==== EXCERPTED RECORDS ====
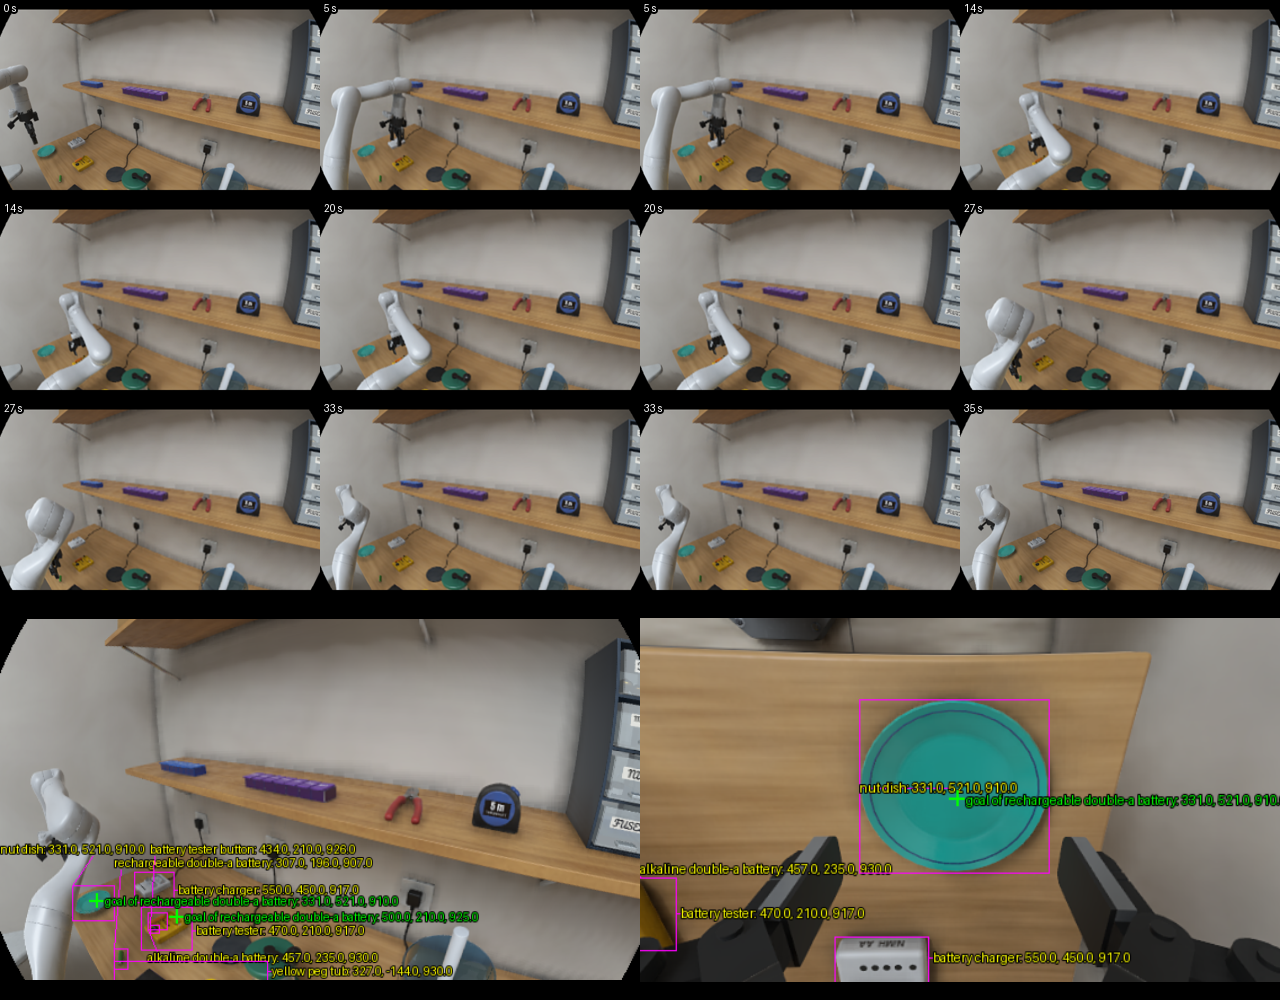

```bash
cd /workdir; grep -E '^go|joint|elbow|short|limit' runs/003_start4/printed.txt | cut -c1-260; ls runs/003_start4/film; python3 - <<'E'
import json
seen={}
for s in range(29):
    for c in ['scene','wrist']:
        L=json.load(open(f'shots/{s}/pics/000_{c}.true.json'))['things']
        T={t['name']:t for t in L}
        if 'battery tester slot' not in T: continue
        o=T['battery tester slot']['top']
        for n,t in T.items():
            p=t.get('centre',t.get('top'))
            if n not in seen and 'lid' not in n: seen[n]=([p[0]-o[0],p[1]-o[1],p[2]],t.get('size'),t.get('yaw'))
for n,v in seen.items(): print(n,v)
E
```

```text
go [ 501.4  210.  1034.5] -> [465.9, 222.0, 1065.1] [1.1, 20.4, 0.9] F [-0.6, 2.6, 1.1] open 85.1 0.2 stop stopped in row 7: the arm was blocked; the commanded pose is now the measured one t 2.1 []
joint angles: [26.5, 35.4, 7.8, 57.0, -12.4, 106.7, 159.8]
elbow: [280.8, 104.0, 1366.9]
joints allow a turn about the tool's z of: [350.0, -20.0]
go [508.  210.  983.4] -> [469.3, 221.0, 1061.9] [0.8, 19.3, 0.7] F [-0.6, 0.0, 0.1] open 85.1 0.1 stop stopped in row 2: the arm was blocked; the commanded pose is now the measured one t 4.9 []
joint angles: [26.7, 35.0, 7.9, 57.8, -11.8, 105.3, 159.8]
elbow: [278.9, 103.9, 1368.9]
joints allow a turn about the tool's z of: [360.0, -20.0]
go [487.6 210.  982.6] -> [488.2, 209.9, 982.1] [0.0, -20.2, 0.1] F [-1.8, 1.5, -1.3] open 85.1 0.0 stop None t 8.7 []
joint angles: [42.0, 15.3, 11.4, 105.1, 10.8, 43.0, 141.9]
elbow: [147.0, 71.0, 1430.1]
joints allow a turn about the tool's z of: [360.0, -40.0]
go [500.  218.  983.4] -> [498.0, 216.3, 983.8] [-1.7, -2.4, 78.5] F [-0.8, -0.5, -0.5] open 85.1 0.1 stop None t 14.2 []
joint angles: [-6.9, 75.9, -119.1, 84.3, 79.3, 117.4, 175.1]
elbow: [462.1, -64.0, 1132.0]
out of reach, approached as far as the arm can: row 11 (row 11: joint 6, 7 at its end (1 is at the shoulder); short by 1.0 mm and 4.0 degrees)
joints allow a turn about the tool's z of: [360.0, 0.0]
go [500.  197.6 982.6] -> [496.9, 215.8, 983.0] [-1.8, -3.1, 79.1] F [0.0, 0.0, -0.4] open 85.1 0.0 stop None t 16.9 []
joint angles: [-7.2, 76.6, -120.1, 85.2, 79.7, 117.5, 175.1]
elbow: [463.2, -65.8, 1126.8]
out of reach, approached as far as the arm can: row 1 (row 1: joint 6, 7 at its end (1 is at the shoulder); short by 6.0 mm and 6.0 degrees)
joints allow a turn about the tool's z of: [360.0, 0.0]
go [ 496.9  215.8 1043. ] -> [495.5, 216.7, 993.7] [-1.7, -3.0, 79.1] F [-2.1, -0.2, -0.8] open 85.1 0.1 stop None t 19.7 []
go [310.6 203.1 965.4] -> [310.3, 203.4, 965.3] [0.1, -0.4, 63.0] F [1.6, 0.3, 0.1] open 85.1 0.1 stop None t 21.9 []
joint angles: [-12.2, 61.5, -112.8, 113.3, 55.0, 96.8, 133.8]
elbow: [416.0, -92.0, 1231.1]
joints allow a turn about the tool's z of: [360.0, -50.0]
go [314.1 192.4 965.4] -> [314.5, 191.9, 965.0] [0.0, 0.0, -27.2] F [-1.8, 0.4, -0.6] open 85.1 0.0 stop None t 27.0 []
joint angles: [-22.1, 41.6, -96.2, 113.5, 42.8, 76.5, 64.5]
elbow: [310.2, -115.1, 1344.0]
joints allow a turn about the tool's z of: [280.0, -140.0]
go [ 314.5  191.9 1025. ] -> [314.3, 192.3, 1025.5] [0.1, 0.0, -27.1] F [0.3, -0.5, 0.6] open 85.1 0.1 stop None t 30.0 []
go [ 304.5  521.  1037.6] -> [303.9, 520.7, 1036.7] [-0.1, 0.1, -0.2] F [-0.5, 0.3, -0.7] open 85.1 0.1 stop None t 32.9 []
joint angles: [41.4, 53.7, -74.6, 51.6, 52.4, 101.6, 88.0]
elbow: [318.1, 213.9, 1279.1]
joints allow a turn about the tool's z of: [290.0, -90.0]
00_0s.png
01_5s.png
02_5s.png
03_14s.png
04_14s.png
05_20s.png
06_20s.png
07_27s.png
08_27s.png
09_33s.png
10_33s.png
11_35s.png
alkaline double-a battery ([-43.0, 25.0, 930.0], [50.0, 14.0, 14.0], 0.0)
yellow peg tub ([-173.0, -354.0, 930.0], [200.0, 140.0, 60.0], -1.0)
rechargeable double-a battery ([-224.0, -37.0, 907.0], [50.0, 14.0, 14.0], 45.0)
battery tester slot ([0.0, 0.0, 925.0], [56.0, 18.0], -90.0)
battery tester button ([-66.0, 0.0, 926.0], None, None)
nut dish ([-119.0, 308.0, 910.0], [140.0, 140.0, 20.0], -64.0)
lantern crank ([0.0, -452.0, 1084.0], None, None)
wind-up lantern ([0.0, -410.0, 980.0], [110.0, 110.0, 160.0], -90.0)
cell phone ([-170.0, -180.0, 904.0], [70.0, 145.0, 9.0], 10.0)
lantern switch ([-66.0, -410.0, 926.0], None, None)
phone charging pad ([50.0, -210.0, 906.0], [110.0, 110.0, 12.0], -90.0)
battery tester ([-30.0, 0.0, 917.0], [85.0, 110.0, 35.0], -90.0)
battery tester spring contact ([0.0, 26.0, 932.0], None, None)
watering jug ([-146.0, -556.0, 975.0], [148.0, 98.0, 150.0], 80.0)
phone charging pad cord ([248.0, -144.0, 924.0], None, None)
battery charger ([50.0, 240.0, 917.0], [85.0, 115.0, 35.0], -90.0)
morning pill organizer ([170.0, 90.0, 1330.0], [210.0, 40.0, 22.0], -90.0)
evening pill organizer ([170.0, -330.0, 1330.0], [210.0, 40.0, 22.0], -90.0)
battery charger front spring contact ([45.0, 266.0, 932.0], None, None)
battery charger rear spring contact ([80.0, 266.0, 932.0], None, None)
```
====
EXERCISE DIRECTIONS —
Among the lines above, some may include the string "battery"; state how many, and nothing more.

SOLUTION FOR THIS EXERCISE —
11